Активные отказники делились на две группы по их отношению к советским диссидентам. Одни говорили, что «так как мы хотим покинуть СССР, неправильно вмешиваться во внутренние советские дела». Другие считали, что «раз нас вынуждают здесь жить, мы должны вместе с диссидентами протестовать против беззаконий, творимых властями».
Я понимал резоны первой группы, но принадлежал ко второй. Правда, диссидентство в СССР к 1982 году было в большей степени разгромлено. Одни диссиденты сидели по тюрьмам и психушкам, других выпихнули из страны.
Думаю, разгром диссидентства, осуществлённый КГБ, оказался величайшей бедой России. После смерти коммунизма, в конце восьмидесятых, когда Чехословакию возглавил блистательный Вацлав Гавел, а Польшу – Лех Валенса, в России не нашлось другого лидера, кроме как бывший первый секретарь Обкома партии. Естественно, коррупция стала нормой жизни при таком лидере. Разгром диссидентства в итоге привёл к власти в 2000 году, когда президентом России стал Владимир Путин, сам КГБ.
После высылки из Москвы академика Сахарова в январе 1982 года, с которым я не успел познакомиться, эмиграции Владимова и других тяжёлых ударов по правозащитному движению, основными диссидентами в Москве остались пожилые женщины. Их тащить в кутузку КГБ, видимо, стыдился.

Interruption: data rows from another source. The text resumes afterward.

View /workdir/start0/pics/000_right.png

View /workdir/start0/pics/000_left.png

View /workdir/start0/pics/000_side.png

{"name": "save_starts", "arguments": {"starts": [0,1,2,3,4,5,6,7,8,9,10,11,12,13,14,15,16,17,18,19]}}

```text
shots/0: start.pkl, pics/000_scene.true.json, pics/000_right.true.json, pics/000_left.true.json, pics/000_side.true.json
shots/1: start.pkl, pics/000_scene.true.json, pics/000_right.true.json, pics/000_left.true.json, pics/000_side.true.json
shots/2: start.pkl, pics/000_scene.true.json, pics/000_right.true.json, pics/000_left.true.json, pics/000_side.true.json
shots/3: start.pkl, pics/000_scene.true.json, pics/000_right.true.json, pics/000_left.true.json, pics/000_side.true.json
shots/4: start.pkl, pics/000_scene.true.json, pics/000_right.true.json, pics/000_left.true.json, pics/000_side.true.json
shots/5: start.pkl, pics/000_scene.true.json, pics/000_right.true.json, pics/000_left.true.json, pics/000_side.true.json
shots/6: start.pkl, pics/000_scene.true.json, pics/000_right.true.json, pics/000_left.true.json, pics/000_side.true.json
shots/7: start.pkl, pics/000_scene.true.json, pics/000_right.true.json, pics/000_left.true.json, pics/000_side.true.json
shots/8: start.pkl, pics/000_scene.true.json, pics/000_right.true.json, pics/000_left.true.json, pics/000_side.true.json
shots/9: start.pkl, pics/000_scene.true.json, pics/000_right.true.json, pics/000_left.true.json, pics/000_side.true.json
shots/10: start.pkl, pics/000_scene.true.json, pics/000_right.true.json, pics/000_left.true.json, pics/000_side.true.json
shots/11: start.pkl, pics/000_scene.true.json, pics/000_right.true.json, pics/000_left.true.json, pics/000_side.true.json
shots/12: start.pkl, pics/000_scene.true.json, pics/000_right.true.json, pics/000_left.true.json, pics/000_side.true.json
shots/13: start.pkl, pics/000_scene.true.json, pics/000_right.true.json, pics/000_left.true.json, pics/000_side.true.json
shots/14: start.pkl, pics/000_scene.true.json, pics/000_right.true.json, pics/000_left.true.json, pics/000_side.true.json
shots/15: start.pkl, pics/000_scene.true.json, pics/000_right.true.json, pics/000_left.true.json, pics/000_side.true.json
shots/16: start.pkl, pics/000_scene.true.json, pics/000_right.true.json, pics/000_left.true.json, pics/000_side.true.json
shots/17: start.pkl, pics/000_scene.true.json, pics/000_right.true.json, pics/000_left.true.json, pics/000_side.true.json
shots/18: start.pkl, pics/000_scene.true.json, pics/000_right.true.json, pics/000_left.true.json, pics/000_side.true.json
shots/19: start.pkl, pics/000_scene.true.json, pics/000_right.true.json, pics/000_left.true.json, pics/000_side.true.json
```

С Еленой Георги-евной Боннэр, женой Сахарова, я познакомился на процессе Ивана Ковалёва в апреле 1982 года. На суд Ковалёва мы пришли с моим другом «отказных лет», Валерием Сойфером.
Отец Ивана, один из виднейших правозащитников Сергей Ковалёв, уже находился в заключении, а теперь КГБ, подчищая ряды диссидентов, отправлял в тюрьму и сына. Залы заседаний на таких процессах заполнялись «представителями общественности» из КГБ, а друзья судимых выражали свои чувства за стенами суда.
Способ выражения этих чувств был один – помахать осуждённому (оправданных в советских судах не бывало), когда того выводили из здания суда, прокричать ему что-нибудь. Задачей КГБ было, соответственно, не дать нам этого сделать. Вывести осуждённого из суда могли через парадный вход или через «чёрный» – с другой стороны здания. Мы стояли перед главным входом. Неожиданно гэбэшник из стоявших у входа показал нам пальцем так, чтобы не видели его «коллеги», на «чёрный» вход. Мы побежали и успели помахать Ивану Ковалёву. Я слышал про гэбэшников, симпатизировавших правозащитникам. Один из них даже был осуждён за помощь диссидентам. Похоже, такого типа парня мы видели и у здания суда.
В «группе поддержки» Ковалёва находилась и Елена Георгиевна Боннэр, которая наезжала время от времени в Москву из Горького, где жила со ссыльным Андреем Дмитриевичем. После процесса Боннэр пригласила нас с Сойфером к себе в знаменитую квартиру Сахаровых на улице Чкалова.
Компанией жены академика были пожилые женщины, «остатки» диссидентской Москвы. Из разговоров я запомнил замечание Боннэр, что она – последняя жена в Москве, которая не выбрасывает износившиеся носки мужа, а штопает их.
На квартире Сахаровых я познакомился с Марией Гавриловной Петренко-Подъяпольской, вдовой одного из создателей правозащитного движения в Москве, Григория Подъяпольского, умершего в возрасте 49 лет при загадочных обстоятельствах. Мария Гавриловна была активна в Солженицынском фонде помощи полит-заключённым, сотрудничала в подпольной Хронике текущих событий.
Как-то Мария Гавриловна предложила мне поехать с ней в Елец, где готовился процесс над диссидентом Михаилом Кукабакой. Мы отправились с ней в этот старый город, в котором вид интересных старинных зданий был сильно подпорчен какими-то красными полотнищами, навешанными на них.
Елец занимает особое место в российской истории. В 1395 году великий завоеватель Тамерлан, разгромив Золотую Орду, двинулся на Россию и дошёл до Ельца. Удручённый увиденным в округе, Тамерлан повернул назад в благословенный южный Самарканд. Так «затрапезность» Ельца спасла Россию от свирепого завоевателя.
Здесь, в уездном городке, мой статус неожиданно вырос. Если в Москве я был бесправным отказником, то здесь я стал человеком из столицы. Со мной вежливо, если не подобострастно беседовали в адвокатуре, где я договаривался о защитнике для Кукабаки на процессе. Потом мы сдали две передачи для заключённого – вещевую и продовольственную (почему-то в разных местах) и благополучно отбыли домой.